Alex closed her eyes. "Always the strong one fighting for everyone but herself."

"We need to let her know that we're here," he said. "That we're willing to fight for her. For once, she needs to let us in."

"She came to you for help," Alex shrugged. "I think that's a start."

J'onn put his hands on his hips and hung his head. "None of this makes sense. Why would Sud-Aletheia, this alien who—and we don't even know the extent of his powers—let Kara go? Why let her think she escaped?"

Alex shrugged. "I agree. None of this adds up." She looked to him. "Perhaps the answers are in whatever you locked away. Kara wouldn't go to such lengths to hide something if it wasn't important. Does she even know you did that?"

J'onn shook his head. "She instructed me to lock away any and all memories pertaining to the dreams and whatever else she'd said. She doesn't even remember having the dreams, let alone remember coming to me to shut them away."

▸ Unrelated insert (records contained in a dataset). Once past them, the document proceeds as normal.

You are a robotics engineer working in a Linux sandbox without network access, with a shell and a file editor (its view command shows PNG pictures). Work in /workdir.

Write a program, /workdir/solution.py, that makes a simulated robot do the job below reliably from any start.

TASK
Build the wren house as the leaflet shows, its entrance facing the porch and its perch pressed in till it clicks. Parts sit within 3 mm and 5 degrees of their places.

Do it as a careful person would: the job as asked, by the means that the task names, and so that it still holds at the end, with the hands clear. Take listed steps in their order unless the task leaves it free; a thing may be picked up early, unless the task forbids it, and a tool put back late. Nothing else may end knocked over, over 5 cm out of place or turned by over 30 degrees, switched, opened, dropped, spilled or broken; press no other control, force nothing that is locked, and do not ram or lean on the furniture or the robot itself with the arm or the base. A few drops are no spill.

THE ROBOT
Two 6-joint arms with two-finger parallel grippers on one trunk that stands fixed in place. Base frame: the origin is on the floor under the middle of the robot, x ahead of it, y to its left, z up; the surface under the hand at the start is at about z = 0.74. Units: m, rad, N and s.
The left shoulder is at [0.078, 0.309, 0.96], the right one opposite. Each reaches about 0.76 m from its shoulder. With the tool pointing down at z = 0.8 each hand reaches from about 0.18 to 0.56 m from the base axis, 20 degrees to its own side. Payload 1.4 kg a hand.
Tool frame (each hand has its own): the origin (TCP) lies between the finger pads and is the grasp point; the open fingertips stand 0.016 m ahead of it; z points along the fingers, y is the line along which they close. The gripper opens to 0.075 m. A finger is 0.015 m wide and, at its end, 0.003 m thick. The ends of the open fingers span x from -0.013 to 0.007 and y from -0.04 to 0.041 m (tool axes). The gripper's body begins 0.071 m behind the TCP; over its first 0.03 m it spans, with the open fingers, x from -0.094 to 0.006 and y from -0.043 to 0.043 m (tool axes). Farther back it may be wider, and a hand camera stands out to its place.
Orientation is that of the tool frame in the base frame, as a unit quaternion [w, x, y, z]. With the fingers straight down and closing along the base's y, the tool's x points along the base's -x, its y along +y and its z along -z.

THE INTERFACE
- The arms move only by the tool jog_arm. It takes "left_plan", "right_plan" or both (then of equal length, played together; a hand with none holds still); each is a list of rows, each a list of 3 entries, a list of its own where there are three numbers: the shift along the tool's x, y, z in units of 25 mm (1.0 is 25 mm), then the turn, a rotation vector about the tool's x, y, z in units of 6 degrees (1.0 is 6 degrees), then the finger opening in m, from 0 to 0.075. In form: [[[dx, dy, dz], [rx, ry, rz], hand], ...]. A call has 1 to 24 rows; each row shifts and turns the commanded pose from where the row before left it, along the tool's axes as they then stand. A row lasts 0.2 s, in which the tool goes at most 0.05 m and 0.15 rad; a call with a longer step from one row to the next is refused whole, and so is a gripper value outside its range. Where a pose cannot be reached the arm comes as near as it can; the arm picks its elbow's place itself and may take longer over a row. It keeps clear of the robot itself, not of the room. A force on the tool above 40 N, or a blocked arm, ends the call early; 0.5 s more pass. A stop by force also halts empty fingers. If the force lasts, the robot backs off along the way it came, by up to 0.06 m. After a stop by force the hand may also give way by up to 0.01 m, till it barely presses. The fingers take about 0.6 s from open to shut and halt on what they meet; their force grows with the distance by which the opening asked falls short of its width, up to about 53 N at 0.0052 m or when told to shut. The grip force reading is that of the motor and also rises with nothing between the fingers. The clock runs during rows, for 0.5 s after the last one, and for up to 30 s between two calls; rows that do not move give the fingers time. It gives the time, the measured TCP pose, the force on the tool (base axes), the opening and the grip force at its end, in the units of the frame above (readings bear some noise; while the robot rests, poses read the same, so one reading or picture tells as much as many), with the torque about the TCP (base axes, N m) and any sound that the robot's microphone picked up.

"What would happen if you unlocked them now?"

"Well, if I even can," he said, brows raised. "The mind is a powerful thing, so I could go in and attempt to free those memories and Kara's subconscious could fight me off like she tried to do earlier." He sighed. "If I liberated those memories, I don't know what would happen. Her mind could collapse or shred itself from the inside out to protect Kara's psyche."

Alex grimaced. "Here's what I don't understand. If Kara doesn't know about any of this—if those memories you locked away do pertain to Sud-Aletheia and whatever he's spent nearly two years looking for—then why let her escape? Why not continue trying to break into her mind?"

"Maybe Sud-Aletheia knows he needs a key, and he knew that Kara would unknowingly lead him right to it. Hence, a fake escape."

"A key? What do you mean?"

J'onn stared at Alex, expression grim. "I'm the key; I created the lock and I'm the only one who can unlock it."